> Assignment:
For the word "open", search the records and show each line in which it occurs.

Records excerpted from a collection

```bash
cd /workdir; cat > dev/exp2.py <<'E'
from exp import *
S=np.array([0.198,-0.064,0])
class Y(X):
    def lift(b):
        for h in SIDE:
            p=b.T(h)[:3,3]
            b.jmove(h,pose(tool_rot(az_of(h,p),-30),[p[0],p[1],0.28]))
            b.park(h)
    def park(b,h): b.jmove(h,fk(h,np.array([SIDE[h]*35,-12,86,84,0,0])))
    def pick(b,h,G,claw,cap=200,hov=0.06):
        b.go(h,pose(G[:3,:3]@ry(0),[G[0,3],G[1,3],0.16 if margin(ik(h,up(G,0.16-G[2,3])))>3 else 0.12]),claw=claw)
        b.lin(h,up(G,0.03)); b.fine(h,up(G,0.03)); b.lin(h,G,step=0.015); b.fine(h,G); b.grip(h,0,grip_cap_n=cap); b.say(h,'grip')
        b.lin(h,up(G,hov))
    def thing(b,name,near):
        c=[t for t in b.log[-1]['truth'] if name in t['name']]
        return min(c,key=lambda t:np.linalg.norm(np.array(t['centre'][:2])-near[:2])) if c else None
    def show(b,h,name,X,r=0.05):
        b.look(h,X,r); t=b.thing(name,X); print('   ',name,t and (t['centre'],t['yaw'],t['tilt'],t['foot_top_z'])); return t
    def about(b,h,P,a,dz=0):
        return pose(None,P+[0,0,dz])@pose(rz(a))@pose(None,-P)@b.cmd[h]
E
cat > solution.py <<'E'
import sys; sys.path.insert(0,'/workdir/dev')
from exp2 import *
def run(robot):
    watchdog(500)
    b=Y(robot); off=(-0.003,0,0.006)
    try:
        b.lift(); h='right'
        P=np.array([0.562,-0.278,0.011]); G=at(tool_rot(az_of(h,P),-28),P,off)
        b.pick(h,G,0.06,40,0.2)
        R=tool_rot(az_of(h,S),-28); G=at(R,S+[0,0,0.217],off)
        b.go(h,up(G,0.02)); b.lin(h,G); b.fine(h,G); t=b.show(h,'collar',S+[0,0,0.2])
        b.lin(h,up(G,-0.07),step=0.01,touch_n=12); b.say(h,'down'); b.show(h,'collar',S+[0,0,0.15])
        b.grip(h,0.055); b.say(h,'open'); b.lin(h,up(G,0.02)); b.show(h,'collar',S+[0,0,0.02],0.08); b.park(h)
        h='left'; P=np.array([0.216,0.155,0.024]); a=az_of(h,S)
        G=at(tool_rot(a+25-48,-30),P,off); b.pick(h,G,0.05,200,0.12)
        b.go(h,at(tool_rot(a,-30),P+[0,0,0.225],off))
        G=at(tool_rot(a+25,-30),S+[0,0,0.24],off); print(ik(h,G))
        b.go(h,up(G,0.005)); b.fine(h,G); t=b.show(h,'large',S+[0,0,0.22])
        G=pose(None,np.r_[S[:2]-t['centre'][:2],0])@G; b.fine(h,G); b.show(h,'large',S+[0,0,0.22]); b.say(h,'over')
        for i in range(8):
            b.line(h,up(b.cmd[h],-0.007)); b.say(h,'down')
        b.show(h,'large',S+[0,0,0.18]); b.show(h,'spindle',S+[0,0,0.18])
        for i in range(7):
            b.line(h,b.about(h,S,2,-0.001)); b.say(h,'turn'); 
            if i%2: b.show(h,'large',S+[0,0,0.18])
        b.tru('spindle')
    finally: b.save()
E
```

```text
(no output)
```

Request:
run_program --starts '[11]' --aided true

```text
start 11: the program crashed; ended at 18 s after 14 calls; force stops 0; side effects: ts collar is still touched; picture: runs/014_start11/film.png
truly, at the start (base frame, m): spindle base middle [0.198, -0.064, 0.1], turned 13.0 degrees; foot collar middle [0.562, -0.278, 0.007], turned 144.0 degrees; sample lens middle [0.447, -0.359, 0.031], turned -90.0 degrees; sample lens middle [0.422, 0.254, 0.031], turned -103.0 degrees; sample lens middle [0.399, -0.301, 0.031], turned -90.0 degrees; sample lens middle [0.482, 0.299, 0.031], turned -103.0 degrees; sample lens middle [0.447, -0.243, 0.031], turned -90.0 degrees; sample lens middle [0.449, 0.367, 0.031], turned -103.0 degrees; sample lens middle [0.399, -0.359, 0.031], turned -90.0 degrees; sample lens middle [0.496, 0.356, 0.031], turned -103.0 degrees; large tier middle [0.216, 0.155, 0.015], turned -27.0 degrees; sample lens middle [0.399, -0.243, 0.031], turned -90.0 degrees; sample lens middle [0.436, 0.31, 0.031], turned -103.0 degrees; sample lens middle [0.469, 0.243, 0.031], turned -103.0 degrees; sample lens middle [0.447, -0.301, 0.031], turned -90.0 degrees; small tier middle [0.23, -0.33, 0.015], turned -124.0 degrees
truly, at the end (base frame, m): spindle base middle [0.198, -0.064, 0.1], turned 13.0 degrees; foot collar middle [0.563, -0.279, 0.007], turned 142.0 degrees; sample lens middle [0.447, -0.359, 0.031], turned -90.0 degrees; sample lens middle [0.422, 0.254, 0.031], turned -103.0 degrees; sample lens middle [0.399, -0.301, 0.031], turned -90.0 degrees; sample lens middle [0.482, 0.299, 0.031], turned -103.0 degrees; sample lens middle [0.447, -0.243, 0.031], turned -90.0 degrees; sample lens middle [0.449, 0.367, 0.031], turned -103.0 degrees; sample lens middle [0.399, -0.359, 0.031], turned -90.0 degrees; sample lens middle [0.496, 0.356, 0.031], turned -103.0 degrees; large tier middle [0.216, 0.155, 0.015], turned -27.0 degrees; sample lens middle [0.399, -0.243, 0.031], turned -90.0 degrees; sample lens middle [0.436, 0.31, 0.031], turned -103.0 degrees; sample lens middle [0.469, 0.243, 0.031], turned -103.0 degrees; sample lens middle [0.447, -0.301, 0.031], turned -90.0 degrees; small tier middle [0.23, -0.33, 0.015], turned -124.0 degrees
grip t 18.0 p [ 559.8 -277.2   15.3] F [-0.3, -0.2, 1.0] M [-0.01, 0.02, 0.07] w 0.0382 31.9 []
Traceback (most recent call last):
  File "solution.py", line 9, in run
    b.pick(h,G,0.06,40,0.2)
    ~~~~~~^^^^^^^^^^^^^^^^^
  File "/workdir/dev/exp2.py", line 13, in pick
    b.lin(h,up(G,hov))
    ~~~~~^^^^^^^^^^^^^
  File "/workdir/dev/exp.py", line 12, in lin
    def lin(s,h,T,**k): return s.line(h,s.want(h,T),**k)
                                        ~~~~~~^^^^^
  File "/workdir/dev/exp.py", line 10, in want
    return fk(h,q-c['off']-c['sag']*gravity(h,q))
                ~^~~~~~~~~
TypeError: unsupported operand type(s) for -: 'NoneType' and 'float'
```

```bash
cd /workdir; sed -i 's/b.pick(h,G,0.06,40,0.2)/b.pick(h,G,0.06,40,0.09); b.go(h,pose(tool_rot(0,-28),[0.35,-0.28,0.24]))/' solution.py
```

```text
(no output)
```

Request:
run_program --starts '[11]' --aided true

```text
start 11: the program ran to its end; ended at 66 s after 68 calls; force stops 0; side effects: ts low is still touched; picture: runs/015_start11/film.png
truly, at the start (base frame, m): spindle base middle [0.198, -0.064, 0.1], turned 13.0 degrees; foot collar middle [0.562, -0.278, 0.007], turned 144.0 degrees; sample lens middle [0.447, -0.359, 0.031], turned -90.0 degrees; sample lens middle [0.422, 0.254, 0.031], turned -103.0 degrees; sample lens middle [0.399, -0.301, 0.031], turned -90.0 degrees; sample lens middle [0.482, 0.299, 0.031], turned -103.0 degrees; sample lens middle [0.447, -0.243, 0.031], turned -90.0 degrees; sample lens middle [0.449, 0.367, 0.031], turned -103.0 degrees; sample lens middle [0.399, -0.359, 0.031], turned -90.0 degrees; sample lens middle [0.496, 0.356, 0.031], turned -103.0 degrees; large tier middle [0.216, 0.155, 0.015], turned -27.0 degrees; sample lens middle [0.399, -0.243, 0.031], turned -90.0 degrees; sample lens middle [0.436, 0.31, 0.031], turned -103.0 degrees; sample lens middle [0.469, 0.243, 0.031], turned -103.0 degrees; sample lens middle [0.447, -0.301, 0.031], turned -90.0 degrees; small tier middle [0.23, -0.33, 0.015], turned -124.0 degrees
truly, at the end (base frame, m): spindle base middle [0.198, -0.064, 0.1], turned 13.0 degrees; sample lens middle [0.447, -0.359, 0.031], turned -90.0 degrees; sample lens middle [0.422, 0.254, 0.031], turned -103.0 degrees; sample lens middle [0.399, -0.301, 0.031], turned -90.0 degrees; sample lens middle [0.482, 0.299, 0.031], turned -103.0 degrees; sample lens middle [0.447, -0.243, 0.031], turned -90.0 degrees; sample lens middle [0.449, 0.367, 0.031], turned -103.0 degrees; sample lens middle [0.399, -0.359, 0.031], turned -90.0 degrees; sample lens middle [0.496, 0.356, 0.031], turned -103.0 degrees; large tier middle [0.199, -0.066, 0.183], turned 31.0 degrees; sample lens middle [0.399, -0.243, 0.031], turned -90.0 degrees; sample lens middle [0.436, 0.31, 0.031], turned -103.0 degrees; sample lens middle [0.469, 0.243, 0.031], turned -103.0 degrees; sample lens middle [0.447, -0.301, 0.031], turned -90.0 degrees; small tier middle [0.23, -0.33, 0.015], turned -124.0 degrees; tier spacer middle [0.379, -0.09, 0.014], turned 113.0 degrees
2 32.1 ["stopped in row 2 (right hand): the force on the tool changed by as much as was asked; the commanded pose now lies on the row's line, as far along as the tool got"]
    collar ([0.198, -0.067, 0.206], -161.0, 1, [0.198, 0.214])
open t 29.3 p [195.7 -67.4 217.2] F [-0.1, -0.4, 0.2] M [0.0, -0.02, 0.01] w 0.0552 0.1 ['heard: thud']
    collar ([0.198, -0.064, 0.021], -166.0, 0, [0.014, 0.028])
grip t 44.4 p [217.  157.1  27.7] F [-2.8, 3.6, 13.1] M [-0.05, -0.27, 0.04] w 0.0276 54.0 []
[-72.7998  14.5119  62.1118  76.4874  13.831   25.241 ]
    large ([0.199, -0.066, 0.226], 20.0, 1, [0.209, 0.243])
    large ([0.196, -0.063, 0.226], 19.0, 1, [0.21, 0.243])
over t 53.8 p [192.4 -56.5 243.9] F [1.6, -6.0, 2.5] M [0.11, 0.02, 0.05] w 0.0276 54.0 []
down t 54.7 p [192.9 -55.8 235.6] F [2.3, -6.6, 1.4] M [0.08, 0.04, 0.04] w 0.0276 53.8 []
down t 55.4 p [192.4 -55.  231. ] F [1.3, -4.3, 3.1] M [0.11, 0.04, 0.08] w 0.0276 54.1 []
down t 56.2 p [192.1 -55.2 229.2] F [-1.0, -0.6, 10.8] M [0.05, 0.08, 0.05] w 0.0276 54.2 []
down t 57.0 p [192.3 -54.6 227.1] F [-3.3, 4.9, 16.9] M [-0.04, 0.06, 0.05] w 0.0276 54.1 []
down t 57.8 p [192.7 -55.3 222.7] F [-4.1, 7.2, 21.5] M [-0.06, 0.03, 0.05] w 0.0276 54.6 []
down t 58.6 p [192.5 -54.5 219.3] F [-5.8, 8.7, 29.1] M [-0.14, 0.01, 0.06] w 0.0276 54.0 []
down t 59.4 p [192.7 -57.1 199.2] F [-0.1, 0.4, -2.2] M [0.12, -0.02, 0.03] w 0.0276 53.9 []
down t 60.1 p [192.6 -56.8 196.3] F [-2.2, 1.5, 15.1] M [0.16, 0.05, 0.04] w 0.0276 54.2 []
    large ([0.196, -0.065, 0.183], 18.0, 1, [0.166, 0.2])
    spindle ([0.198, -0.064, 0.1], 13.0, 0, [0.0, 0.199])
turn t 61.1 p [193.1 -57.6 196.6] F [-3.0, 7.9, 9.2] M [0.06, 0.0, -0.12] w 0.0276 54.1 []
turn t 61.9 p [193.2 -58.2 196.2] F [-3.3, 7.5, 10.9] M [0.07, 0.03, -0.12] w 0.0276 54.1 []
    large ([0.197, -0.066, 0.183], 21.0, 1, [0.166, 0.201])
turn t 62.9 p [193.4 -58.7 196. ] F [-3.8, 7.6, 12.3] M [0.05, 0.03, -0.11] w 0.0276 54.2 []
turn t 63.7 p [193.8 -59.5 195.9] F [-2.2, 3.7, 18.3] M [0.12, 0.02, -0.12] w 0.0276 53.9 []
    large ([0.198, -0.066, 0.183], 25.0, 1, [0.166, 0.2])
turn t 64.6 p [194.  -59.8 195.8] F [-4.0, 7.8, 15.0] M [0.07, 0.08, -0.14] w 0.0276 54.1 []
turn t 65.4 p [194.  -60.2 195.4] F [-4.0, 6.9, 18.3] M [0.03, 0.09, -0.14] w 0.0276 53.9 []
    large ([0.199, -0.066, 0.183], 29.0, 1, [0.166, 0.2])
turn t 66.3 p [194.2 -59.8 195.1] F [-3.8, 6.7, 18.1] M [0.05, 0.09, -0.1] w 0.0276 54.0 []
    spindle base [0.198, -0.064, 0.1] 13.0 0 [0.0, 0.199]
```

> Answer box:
        b.grip(h,0.055); b.say(h,'open'); b.lin(h,up(G,0.02)); b.show(h,'collar',S+[0,0,0.02],0.08); b.park(h)
open t 29.3 p [195.7 -67.4 217.2] F [-0.1, -0.4, 0.2] M [0.0, -0.02, 0.01] w 0.0552 0.1 ['heard: thud']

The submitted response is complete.